Дед наш боялся дневного света. У него от солнца слепли глаза и краснела кожа. Он был снайпером на Великой Отечественной, и остался у него с той войны прибор ночного видения «Дудка» с двумя толстыми цилиндрами, торчащими ото лба в стороны, как муравьиные усы, и танкистский шлем. Он вырыл на огороде себе землянку и с весны до осени жил там, как крот, вылезая в сумерках: в гимнастерке, в широких штанах, заправленных снизу в носки, в шлеме танкиста и с прибором «Дудка» в пол-лица – так он собирал с картошки колорадского жука, полол грядки, ходил на рыбалку. Вообще, он был резчик по дереву.

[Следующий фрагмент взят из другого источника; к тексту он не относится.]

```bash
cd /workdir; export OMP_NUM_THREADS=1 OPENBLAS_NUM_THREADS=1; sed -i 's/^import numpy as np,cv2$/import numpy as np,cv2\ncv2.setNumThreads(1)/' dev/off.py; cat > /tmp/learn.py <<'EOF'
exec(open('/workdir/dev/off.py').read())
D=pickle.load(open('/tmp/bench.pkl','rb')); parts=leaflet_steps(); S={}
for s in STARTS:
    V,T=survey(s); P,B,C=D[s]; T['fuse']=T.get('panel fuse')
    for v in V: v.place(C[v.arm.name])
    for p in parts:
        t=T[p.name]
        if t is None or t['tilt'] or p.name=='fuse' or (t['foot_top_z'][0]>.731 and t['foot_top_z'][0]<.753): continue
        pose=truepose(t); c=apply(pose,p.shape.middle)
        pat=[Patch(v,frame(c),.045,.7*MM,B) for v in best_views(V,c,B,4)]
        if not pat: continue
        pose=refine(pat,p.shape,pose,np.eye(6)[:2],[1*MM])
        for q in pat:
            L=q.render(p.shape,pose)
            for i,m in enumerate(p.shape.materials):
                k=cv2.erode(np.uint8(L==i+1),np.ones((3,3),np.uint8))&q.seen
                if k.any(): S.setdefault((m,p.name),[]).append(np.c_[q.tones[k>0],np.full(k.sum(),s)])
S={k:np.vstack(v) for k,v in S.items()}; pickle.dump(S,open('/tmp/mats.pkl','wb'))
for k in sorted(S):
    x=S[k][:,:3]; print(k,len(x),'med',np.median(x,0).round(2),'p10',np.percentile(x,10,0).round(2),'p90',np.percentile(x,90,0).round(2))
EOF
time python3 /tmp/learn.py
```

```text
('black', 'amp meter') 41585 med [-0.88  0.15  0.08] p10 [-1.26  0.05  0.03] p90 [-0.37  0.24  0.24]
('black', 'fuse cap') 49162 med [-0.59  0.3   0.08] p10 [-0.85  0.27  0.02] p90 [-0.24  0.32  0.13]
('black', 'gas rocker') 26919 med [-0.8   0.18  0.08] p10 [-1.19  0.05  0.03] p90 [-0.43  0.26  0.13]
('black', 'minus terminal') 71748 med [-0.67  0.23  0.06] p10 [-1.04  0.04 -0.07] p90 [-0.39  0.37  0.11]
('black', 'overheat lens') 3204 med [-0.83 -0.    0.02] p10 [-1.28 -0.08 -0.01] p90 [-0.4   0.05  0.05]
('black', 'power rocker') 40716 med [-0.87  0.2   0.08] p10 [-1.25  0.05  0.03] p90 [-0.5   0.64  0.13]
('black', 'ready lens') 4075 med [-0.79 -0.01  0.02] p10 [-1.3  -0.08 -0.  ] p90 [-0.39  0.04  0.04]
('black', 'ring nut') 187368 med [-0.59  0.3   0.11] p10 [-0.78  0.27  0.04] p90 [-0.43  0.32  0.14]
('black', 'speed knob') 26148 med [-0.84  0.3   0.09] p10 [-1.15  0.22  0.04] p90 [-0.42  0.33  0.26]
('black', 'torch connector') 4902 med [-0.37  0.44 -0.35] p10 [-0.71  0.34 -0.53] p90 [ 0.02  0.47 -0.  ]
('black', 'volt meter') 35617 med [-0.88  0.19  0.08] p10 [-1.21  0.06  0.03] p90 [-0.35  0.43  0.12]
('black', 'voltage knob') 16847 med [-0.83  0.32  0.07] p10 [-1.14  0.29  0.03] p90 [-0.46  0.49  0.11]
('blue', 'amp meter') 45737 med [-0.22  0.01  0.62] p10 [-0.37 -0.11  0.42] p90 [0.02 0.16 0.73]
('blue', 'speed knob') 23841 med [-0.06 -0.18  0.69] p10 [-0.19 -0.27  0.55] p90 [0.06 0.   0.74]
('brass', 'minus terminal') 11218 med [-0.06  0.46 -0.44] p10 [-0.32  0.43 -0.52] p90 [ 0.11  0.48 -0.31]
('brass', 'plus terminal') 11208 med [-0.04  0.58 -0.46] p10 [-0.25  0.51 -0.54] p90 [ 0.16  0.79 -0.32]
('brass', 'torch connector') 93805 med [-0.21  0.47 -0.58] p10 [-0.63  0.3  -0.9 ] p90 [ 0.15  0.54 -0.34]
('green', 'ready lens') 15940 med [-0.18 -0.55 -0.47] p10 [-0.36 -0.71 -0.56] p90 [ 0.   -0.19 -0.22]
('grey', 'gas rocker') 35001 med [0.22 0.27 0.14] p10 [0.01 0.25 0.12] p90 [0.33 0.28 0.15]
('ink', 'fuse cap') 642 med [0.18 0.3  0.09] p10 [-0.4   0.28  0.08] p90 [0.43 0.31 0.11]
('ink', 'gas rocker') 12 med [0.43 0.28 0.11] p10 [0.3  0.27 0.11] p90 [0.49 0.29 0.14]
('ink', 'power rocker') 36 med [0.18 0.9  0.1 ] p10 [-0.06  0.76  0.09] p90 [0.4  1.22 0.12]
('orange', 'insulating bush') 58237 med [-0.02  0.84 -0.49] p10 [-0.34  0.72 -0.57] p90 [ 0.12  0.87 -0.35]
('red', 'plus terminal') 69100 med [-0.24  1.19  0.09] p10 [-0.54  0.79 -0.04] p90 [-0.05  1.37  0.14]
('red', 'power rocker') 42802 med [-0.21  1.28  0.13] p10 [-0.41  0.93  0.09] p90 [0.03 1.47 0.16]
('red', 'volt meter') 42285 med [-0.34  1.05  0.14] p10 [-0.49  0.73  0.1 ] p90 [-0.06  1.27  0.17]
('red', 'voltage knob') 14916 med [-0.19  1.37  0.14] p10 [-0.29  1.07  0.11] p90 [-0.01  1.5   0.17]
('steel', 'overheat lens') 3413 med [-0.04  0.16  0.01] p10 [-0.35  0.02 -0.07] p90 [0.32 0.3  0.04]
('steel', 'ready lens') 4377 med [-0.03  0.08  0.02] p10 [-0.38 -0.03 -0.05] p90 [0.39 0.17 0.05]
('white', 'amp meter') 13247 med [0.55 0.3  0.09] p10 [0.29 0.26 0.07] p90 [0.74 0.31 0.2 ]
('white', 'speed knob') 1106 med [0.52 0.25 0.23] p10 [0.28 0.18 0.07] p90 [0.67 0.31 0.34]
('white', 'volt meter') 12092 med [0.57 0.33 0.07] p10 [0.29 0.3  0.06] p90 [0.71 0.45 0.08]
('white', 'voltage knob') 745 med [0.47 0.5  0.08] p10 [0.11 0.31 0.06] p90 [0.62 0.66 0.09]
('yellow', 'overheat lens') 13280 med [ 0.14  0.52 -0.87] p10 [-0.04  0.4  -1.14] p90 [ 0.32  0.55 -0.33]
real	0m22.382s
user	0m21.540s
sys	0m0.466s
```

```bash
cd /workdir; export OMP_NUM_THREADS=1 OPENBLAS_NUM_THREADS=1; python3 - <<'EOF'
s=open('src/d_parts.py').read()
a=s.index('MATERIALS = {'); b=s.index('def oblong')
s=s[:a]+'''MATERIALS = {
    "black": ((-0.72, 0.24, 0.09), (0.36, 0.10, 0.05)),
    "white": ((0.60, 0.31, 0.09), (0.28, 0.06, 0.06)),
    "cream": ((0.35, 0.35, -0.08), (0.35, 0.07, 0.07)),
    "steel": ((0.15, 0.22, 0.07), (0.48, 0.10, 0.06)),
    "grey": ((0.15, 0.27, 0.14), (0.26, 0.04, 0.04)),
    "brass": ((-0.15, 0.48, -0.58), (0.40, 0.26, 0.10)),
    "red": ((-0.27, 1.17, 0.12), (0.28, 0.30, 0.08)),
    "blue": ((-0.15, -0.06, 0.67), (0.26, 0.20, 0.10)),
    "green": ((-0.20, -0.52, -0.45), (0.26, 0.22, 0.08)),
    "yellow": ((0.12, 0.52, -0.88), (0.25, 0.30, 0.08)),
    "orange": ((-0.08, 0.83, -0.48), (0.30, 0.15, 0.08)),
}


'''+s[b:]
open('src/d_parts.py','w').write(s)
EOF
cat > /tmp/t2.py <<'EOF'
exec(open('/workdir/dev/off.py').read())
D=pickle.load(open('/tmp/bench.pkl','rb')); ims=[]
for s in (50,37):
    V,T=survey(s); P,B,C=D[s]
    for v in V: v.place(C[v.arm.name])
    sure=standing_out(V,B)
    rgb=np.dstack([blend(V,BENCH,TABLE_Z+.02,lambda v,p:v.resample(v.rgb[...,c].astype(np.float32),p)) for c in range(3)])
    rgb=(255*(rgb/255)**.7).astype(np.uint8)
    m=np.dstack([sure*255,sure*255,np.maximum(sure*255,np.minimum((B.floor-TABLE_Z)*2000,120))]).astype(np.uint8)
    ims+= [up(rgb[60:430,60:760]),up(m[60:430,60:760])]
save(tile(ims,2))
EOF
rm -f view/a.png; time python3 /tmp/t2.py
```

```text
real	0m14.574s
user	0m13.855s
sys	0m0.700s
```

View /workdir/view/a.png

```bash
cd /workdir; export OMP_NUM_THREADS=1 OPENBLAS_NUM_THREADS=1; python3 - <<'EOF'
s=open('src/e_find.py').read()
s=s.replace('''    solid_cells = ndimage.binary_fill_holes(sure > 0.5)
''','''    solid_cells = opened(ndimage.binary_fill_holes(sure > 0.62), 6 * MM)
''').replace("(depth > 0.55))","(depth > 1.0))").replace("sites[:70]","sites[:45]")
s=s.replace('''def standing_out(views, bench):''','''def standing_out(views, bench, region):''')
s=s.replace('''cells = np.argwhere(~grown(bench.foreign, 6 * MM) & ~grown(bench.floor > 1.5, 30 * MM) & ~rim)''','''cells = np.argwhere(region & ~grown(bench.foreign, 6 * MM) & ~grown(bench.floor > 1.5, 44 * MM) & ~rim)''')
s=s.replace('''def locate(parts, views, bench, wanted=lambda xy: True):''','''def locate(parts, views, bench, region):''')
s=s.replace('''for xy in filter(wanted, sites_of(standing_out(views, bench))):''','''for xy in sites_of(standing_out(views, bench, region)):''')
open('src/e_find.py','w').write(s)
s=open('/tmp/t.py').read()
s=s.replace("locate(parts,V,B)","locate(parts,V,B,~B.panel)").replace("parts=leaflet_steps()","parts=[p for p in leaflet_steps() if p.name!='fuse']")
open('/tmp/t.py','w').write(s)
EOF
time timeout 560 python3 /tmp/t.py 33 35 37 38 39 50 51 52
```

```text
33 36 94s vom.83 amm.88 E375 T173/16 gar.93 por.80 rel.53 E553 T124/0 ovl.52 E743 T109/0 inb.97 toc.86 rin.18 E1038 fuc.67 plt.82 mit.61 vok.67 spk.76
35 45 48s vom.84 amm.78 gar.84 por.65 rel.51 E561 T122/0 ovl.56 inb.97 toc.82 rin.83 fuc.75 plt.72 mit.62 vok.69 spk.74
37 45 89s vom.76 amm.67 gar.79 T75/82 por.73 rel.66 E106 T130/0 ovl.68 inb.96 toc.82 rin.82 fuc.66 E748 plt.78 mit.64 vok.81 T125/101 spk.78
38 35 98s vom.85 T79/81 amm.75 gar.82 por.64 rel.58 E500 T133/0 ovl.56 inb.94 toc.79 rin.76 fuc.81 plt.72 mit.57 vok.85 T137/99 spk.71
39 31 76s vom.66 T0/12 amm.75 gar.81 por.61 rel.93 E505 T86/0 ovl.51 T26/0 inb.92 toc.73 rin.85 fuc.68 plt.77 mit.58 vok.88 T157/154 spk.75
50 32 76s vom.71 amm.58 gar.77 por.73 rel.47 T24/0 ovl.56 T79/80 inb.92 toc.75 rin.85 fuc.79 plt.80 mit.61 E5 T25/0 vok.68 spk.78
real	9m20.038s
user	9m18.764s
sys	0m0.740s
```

Ему заказывали карнизы под шторы, наличники на окна, а шкатулки и фигурки бабушка носила заведующему краеведческого музея, который, бывая в городе, сдавал их в магазин «Искусство».
Бабушка. В молодости она патологически боялась рожать. Когда время подходило к этому, она не выходила из дома и готовилась к смерти – собирала чистую одежду, в которой ее положат в гроб, перебирала по крохам свою жизнь и плакала… и никакие дела не могли вырвать ее из когтей парализующего страха, никакие уговоры, утешения, никакие радости жизни. После родов она будто впадала в кому – ни на что и ни на кого не реагировала, у нее не было сил даже самой есть и пить, она лежала неподвижно и думала, что уже мертвая, и ничего не хотела – ее практически вытаскивали с того света, не из болезни, а из того смертельного нервного перенапряжения, которое она пережила. Она родила троих, и каждый раз это происходило как впервые. Девочка родилась сама, в кровати, куда ее мать, почувствовав, что с ней происходит что-то не то, легла умирать. Их случайно нашла соседка, которая зашла попросить лопату, – девочка лежала молча, мать была без сознания. Акушер орал: «Таким, как ты, нельзя рожать детей!», священник кряхтел: «А кто ее спросит? Бог дает – куда деваться?..» Отлежав несколько недель, она как будто рождалась заново и совсем не воспринимала своего ребенка как собственного. Как если бы ей принесли нового барашка растить к остальным. Она даст ему, как положено, все, что надо, но то, что она носила его и рожала – она как будто этого не помнила напрочь. Или не хотела помнить. Чувства связи крови и плоти, отделившейся, оторвавшейся от твоей, она избегала, боялась, не хотела.